Templates for full-length SINV RNA were obtained by PCR on the Sinrep5 plasmid (kindly provided by Dr. P. Bredenbeek, Leiden University Medical Center) using forward primer SP6SIN and several reverse primers (Supplemental Table 1). PCR conditions were: 95°C for 3 min, then 30 cycles at 94°C for 1 min, 55°C for 45 sec, 68°C for 5 min, followed by 5 min at 72°C. PCR reactions were carried out in a 50 µL volume containing 400 nM of each oligo, 200 µM dNTPs and two units of DreamTaq polymerase (Thermo Fisher) on a BioRad cycler. PCR products were purified by NaAc/EtOH precipitation, washed with 70% EtOH, and after drying dissolved in Milli-Q water.
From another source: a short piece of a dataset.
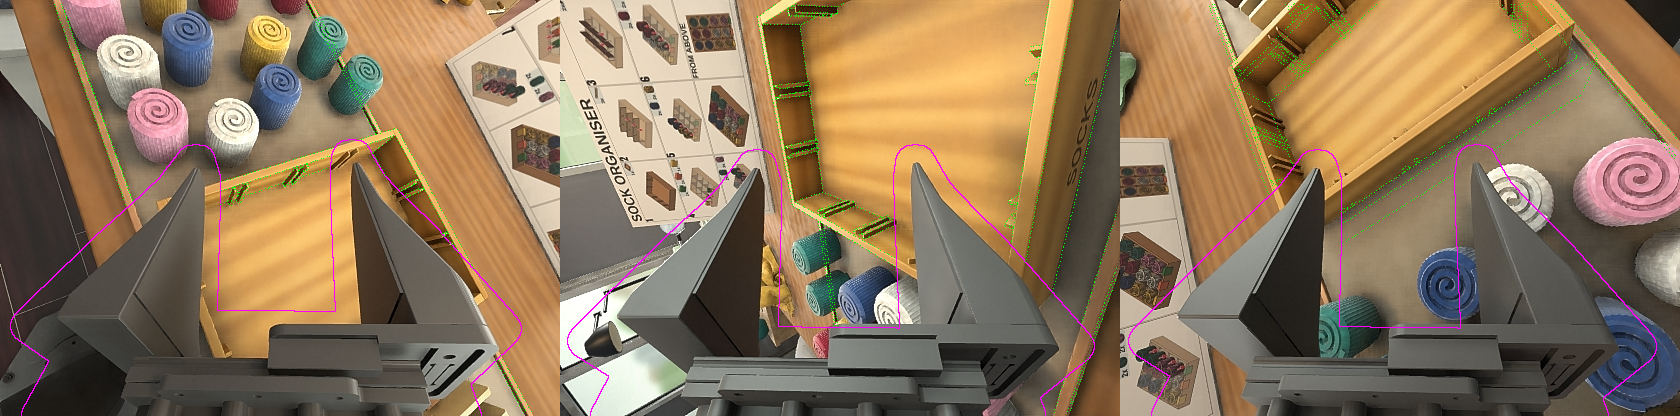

Sinrep-Nluc was constructed by digestion of Sinrep5 plasmid with Xba and StuI and insertion of an NheI-XbaI (blunted by T4 DNA polymerase) fragment containing the Nluc gene of pNL1.1 (Promega, Benelux). The RLuc-SIN-3UTR plasmid was obtained by insertion of a PCR fragment covering the SINV 3′-UTR into a Renilla luciferase reporter plasmid previously described (Girard et al. 2011). The XbaI-XhoI fragment of this vector was replaced with the XbaI-XhoI digested SIN-UTR PCR fragment. Templates for transcription were obtained by PCR using forward primer SP6FLU and reverse primers (Supplemental Table S1).

Transcription

RiboMAX Large Scale RNA Production Systems (Promega, Benelux) and HiScribe SP6 RNA Synthesis Kits (New England BioLabs) were used for transcription. Reactions were carried out in 5 or 10 µL volumes containing 100–200 ng of PCR template DNA, ATP, CTP, UTP (10 mM each), 2 mM 3′-O-Me-m7G(5′)ppp(5′)G cap structure analog (NEB S1411S), 0.5 mM GTP, 0.5–1 unit of RNase-inhibitor (RNasin, Promega), and 0.5–1 µL of enzyme mix. Incubation was done at 37°C for 2.5 h. Quality and quantity of transcripts were checked on agarose gels.

Transfection

A total of 100 ng of transcript (as judged by gel electrophoresis) was mixed with Dulbecco's Modified Eagle's Medium (DMEM) and 0.5 µL of MessengerMax lipofectamine (Invitrogen) premixed with DMEM, and after 20 min incubation at RT added to a well of a 48-well plate containing BHK21J cells at ∼70% confluency. Cells were grown at 37°C in 5% CO2 on growth medium consisting of DMEM supplemented with 10% GlutaMAX (Thermo Fisher), ampicillin, streptomycin, and fetal calf serum, and analyzed 20–24 h after transfection. Fluorescent microscopy was performed on an EVOS FL Auto Imaging System (Fisher Scientific). Luciferase activity was measured after lysis of cells using Passive Lysis Buffer (Promega) and transferring the contents to a 96-well plate to which the appropriate substrate was added and assayed using a GloMax Multi System (Promega).

Native PAGE

RNA oligonucleotides were purchased from Merck (Sigma-Aldrich) at 0.05 nmole scale/desalted. A total of 100–200 pmoles of each RNA was loaded onto polyacrylamide gels containing 12% or 16% acrylamide:bisacrylamide (19:1), Tris (40 mM), acetate (20 mM), EDTA (1 mM) pH 8.3, to which 2.5 mM MgAc2 was added. Gels were run in TAEM buffer at ∼85 V and 12 mA for ∼4 h in a cold room. For acidic PAGE, the pH was adjusted by addition of acetic acid to all buffers involved. RNA was visualized by EtBr or Stains-All staining.

SUPPLEMENTAL MATERIAL

Supplemental material is available for this article.